Читать «Холм Демонов Часть третья Золотая лягушка» онлайн - страница 31

Елизавета Абаринова-Кожухова

— Мне ужо говорили, — неспеша начал царь, — что лекарь придет. Зачем мне лекарь, я что, при смерти, что ли? — И он пожал плечами. — Танюшка сильно просила, а я ей отказать не в чем не могу. Хотя и болезни в себе никоей не чую. Может, раньше я и болен был, а теперь, в таком случае, значится, уже помер. А зачем мертвецу, понимаешь, лекарь? — Царь спокойно посмотрел на Серапионыча, а Серапионыч молчал, ожидая продолжения. — Я, когда молод был, вот тогда в хорошем лекаре и нуждался. Чтобы он мне мозги вправил. — Тут царь захохотал так, что у Серапионыча по спине мурашки поползли. — Я же, дурень, верил, что можно добро делать безнаказанно. И даже более того, я думал, что и люди-то зло творят по глупости, по неразумению. Это уж гораздо позже я понял, что это и есть природная сущность человека: зависть да глупость. А зло — уж как урожай с этих семян. А ну-ка налей, эскулап, а то в горле чевой-то пересохло. Ну, будь! Так о чем это я бишь. Ах да, о заблуждениях своих. Верил я тогда, боярин Владлен, в то, что ежели править людьми по-доброму, так и они добрей станут. Ан нет, и воровать пошли пуще прежнего, а потом и вовсе в глаза мне смеяться стали: мол, дурак ты, царь, и размазня. Осерчал я тогда, да и повесил нескольких говорунов на городских вратах. И что ж ты думаешь? Взбунтовались? Ан нет, возрадовались! Вот, мол, какой наш Государь хороший, и строгий, и мудрый, ну совсем как его грозный пращур, царь Степан. — Дормидонт тяжело вздохнул. — Веришь, не веришь, эскулап, а я тогда заперся ото всех в своих покоях и напился впервые до чертиков и плакал пьяными слезами и клял свою участь. И противны они мне были с их рабской угодливостью, с их трусостью и мелочной завистью. И больше всего я сам себе противен был — ведь строить власть свою на крови я не хотел. Видит Бог, не хотел. Но выбора мне не оставили. Не оставили. Да. А ну-ка налей, эскулап, еще по чарке.

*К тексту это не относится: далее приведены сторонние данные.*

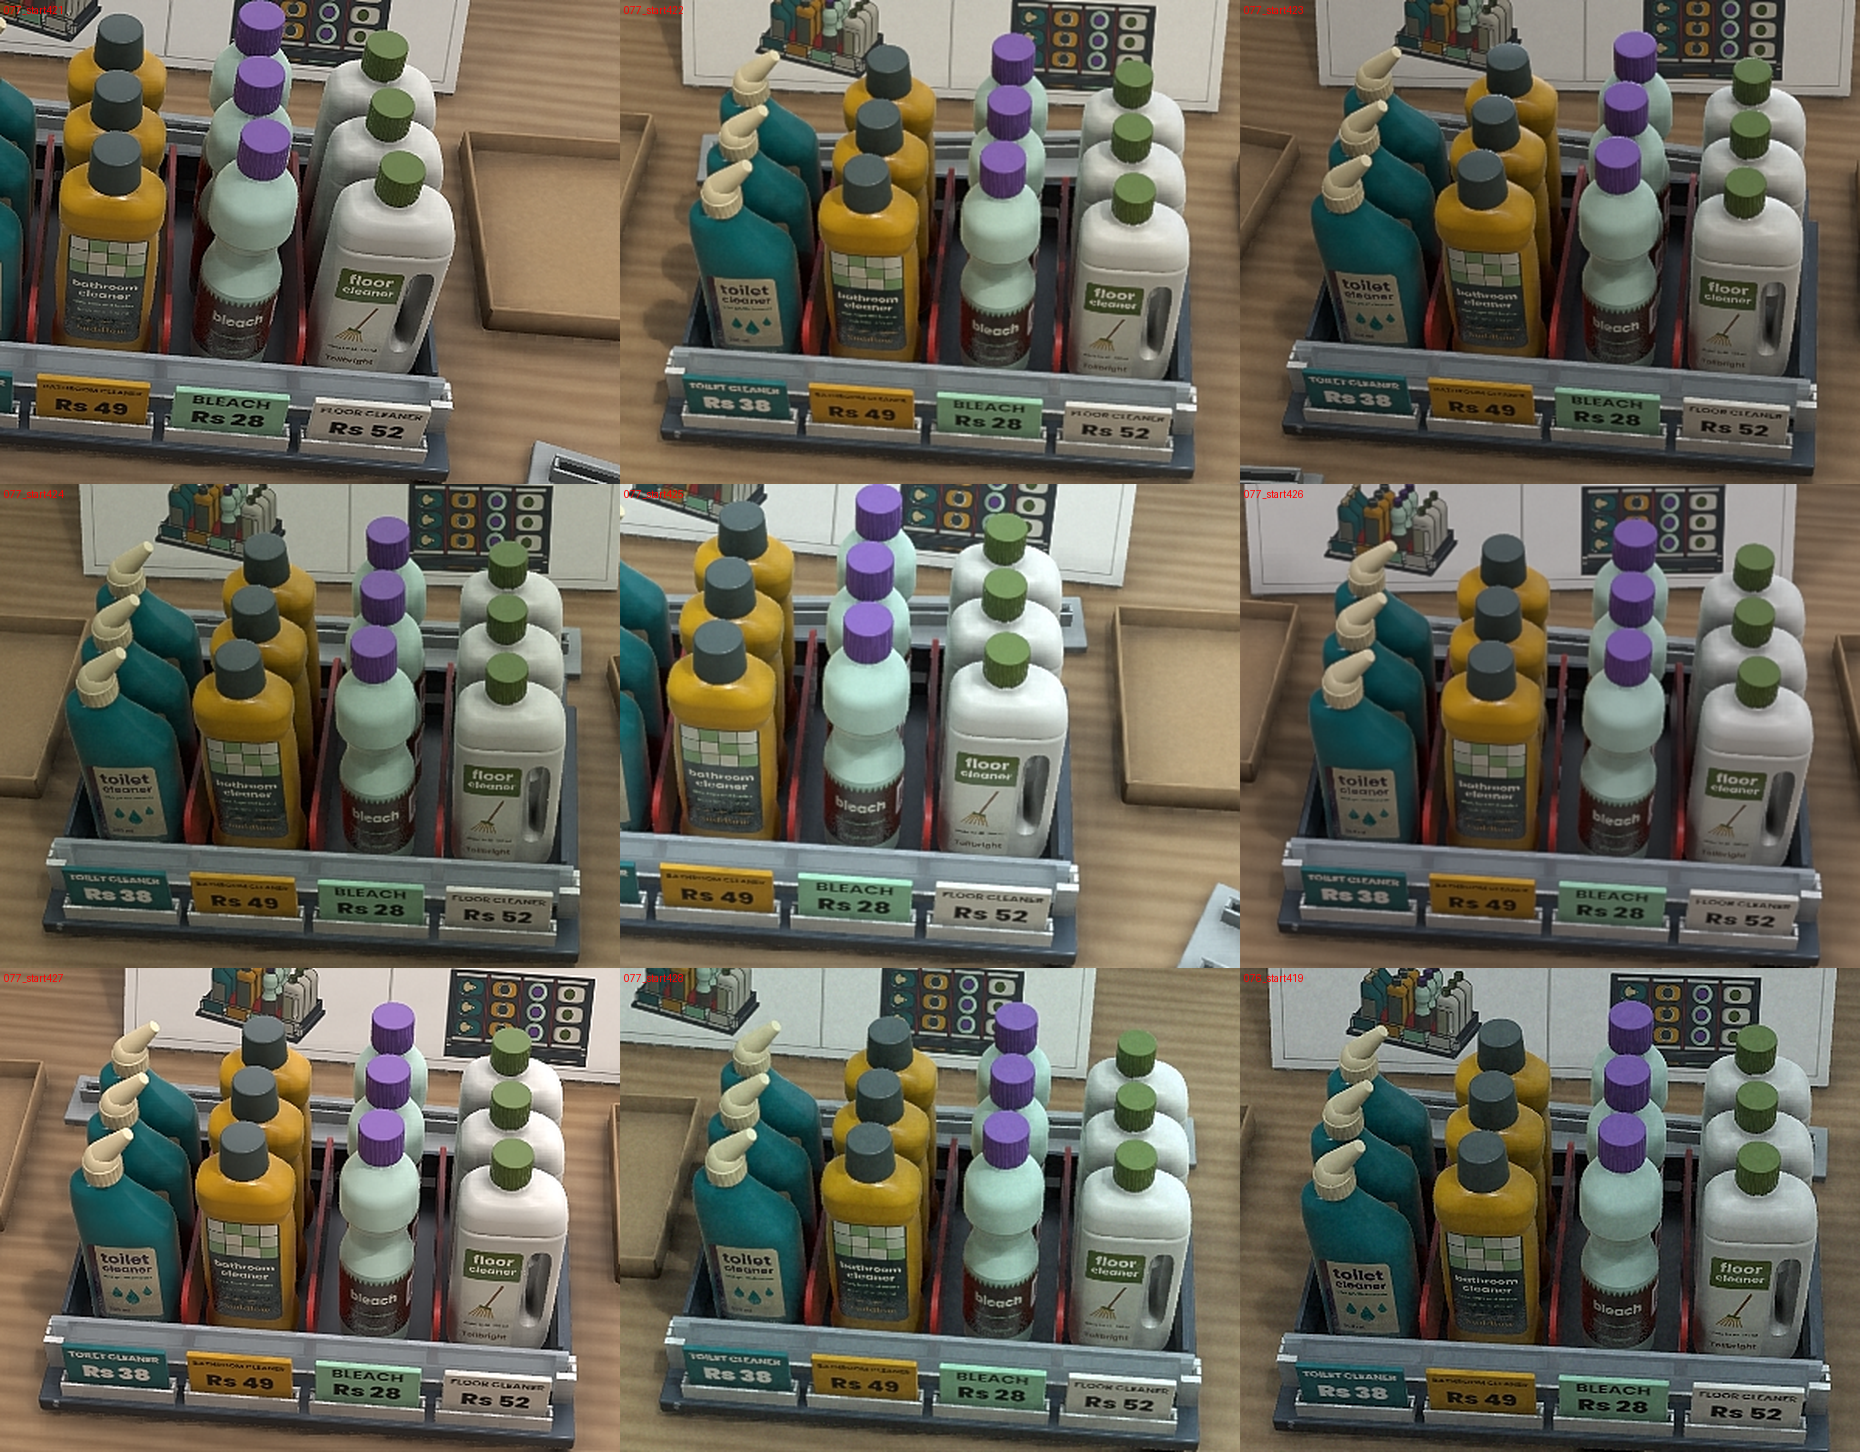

Серапионыч налил, и они с царем молча выпили. Царь долго пристально смотрел в глаза Серапионычу. Потом отвернулся, закашлялся.

— Знаешь, боярин Владлен, сколько я книжек в молодости прочел? — глухо продолжил царь. — Умных книжек, добрых. О достоинстве человека. О любви к Богу и ближнему. Об уважении к мудрости. О почитании прекрасного. — На минуту царь умолк и внезапно так грохнул об пол своим посохом, что графин на столе подпрыгнул. — Ложь это все! Ложь! Люди в сущности своей подлы и завистливы!

— Нет, — спокойно ответил Серапионыч, и царь с удивлением поднял на него налитые злостью глаза. Серапионыч же поправил пенсне на носу. — Нет, я так не думаю.

Царь поиграл с минуту желваками и грозно повелел: — Наливай!

Серапионыч снова налил водки. Снова выпили. И царь уставился в доктора своим буравящим взглядом. Но Серапионыч, кажется, даже не обращал на это внимания.

— Люди разные, очень разные, — неспеша заговорил он, — но не злы они от природы своей. Я, по крайней мере, так думаю. А трусость и зависть процветают там, где их насаждают законами писаными и неписаными.

— Так я ж и хотел сии законы исправить, — вскричал Дормидонт, — чтобы жить по совести и взаимному уважению! А из этого только свинство одно вышло!